En 1916, 40% de scientifiques les plus réputés croyaient en Dieu. 
Larry Williams et Edward Larson, en 1996, refirent le sondage. Le résultat fut le même: 40% de croyants. 45% d'athées et 15% de sans opinion. de sorte que 80 ans plus tard, et après des milliers de découvertes, les scientifiques continuaient d'être aussi religieux et pas seulement les scientifiques! 
Dans La revanche de Dieu, il y a vingt-cinq ans, Gilles Kepel était considéré comme alarmiste sur le retour des radicalismes dans le paysage politique mondial. Aujourd'hui, avec les appels au djihad, la poussée des théocons dans l'administration américaine, le terrorisme d'Al-Qaida, le guerre en Afghanistan, l'invasion de l'Irak, l'aggravation de  l'affrontement entre les monothéistes du Moyen-orient, la renaissance de l'intégrisme catholique, les manifestations dogmatiques contre les homosexuels, en Espagne notamment, contre l'école laïque, la crise provoquée par des caricatures de Mahomet dans un journal danois etc.,
nous pouvons affirmer que les pronostics de Kepel se sont réalisés et ont même dépassé, dans bien des cas, les prévisions.
Dieu est entré en politique. Dieu est-il en train de gagner? C'est sans doute exagéré, mais Dieu et surtout les croyants continuent d'occuper l'échiquier  face à la connaissance rationaliste, sous toutes ses formes et sur tous les terrains. La religion est toujours présente, et parfois de façon agressive.
Pourquoi? 

Une chose est de croire à l'électricité, en l'énergie nucléaire,  mais une autre bien différente est de "croire" en la Vierge Marie. Elles appartiennent à des domaines distincts dans le domaine de la foi et nécessitent des bases différentes pour s'alimenter, les  unes prises dans le  champs de l'expérience et de l'analyse rationnelle, les autres dans celui des émotions ou des attachements sentimentaux..
Nos sens ne servent pas à nous réinventer  des réalités alternatives, mais avant tout à capter avec la plus grande exactitude possible ce qui existe.
Les croyants, dans la grande majorité. ne considèrent pas leur foi comme métaphorique ou poétique du mystère de l' Univers ou de la vie  (ce qui pourrait être acceptable intellectuellement), mais comme des explications efficaces de ce que nous sommes et pouvons espérer.
Nous devons accepter la croyance des autres même si nous ne la partageons pas et la prendre au sérieux, non comme un résidu du passé, mais comme une chose  fiable et  stable qui   chemine depuis nos origines, quelque soit notre culture, jusqu'à maintenant.
Certains cyniques s'accorderont sur le fait que l'unique secret qui sert de socle aux croyances surnaturelles est l'unité sociale: elle calme le peuple, les colères, les inquiétudes.
Les religions ont aussi la vertu d'être le meilleur fondement des valeurs morales, même si les églises accordent parfois plus de poids aux questions rituelles qu'à la justice ou la liberté, un supplément d'âme unificateur capable de rassembler  (bien que parfois elles agissent comme catalyseur d'affrontements et de factions) et la version modérée  des croyances traditionnelles comme palliatif de la destructuration sociale, ou crise des valeurs.

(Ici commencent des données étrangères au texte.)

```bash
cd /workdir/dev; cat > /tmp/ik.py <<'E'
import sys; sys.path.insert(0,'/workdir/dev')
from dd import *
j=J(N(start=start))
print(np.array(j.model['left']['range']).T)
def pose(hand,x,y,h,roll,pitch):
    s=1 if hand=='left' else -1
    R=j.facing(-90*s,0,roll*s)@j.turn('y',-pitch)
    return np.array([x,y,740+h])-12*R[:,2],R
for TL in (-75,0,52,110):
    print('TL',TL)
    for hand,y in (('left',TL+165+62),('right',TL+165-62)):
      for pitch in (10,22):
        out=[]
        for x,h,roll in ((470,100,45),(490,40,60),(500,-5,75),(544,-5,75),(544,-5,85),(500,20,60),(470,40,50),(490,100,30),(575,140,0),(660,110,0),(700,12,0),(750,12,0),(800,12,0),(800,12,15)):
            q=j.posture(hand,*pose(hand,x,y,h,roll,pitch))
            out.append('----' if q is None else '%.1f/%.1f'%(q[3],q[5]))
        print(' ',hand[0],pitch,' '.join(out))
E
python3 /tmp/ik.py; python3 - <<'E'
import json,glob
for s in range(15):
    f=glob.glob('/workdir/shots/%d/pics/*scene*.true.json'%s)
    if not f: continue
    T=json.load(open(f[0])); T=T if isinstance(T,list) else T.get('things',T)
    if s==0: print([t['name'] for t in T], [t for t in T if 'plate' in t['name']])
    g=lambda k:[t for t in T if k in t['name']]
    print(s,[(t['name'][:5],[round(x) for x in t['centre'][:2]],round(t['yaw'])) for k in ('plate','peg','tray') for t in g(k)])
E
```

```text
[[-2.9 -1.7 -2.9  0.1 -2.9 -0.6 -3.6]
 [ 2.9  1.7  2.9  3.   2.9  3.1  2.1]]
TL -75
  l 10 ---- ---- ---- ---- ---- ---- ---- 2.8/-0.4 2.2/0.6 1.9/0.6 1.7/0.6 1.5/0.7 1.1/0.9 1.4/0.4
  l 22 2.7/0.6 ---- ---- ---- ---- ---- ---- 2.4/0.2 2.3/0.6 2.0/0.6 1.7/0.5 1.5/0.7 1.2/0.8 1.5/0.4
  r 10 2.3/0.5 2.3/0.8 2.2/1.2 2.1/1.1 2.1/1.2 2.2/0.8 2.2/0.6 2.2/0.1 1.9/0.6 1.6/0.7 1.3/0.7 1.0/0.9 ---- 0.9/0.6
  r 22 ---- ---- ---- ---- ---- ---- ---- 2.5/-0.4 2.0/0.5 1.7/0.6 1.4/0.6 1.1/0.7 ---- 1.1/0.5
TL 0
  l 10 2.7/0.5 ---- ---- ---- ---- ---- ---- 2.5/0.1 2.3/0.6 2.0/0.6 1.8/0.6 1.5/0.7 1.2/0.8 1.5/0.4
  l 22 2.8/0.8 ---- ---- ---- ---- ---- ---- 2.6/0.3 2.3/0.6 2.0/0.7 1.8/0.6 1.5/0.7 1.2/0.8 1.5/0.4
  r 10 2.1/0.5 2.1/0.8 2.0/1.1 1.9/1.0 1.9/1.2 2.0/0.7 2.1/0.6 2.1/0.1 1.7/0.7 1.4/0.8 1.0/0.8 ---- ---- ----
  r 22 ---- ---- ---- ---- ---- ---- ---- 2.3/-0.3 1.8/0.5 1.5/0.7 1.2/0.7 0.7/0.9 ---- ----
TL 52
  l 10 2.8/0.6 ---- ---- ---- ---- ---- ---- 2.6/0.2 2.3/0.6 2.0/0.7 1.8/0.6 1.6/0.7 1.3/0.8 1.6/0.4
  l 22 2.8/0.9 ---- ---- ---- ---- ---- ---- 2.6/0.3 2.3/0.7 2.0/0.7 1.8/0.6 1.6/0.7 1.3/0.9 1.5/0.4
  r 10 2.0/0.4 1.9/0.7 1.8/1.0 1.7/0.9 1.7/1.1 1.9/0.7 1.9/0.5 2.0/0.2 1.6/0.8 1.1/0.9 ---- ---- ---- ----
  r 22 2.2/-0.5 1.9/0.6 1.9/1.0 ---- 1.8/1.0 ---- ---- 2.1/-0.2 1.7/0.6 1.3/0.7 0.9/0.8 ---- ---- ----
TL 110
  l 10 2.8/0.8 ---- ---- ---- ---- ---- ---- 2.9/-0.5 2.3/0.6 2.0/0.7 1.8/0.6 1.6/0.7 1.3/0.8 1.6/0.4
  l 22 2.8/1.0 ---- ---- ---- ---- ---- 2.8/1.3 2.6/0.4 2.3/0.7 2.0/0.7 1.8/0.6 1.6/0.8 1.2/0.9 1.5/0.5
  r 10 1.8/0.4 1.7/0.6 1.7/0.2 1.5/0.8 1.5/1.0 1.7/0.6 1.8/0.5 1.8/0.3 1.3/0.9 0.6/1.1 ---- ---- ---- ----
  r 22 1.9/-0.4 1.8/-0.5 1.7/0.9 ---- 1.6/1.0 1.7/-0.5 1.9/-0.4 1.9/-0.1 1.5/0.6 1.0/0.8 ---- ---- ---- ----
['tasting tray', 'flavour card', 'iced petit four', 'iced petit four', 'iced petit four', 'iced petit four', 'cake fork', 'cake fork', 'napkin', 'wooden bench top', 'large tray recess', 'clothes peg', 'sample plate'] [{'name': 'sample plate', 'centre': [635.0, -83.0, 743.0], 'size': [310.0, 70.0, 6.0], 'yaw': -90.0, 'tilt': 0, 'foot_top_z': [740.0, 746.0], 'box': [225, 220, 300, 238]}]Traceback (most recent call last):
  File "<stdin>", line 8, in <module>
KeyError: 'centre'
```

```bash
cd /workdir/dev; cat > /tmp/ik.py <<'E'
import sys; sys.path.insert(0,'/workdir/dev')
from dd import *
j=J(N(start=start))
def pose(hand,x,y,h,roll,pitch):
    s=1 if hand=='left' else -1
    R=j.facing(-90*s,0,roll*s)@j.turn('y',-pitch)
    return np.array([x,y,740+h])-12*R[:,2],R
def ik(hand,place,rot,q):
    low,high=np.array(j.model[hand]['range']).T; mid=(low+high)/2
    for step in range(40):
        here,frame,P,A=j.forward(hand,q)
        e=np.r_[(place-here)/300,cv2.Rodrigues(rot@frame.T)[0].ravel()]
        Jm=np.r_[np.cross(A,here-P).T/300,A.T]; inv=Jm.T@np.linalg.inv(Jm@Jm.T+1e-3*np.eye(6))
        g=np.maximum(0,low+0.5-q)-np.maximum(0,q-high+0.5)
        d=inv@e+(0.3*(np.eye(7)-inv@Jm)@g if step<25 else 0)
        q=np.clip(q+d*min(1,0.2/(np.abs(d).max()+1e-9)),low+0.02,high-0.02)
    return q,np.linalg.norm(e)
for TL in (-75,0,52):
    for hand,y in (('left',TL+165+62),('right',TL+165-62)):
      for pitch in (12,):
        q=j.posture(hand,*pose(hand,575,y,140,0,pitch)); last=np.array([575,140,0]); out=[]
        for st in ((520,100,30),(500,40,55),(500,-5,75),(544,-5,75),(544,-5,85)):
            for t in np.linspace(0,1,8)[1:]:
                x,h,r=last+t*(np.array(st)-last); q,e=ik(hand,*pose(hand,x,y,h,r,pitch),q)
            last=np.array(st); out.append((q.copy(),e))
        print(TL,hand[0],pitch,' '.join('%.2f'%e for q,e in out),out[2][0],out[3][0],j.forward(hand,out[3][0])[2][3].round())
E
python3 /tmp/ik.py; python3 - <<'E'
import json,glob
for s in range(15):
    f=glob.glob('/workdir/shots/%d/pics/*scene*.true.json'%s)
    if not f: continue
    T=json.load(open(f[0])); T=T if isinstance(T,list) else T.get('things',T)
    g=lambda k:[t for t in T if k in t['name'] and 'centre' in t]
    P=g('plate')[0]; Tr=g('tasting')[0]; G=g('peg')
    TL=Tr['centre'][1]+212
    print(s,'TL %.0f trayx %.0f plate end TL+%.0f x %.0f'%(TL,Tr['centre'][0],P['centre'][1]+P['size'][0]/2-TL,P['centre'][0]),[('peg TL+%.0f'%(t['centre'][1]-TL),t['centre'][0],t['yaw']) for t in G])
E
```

Mais il y a un autre aspect dont se préoccupent les croyances religieuses, l'univers , le sens de la vie, la mort, les valeurs morales, la liberté etc., qui sont aussi les thèmes de la réflexion philosophique.
 À la question rituelle:"Qu'est-ce-que la philosophie?"  Luc Ferry, philosophe français, répond simplement: une tentative d'assumer les questions religieuses sur un mode non religieux, voire antireligieux.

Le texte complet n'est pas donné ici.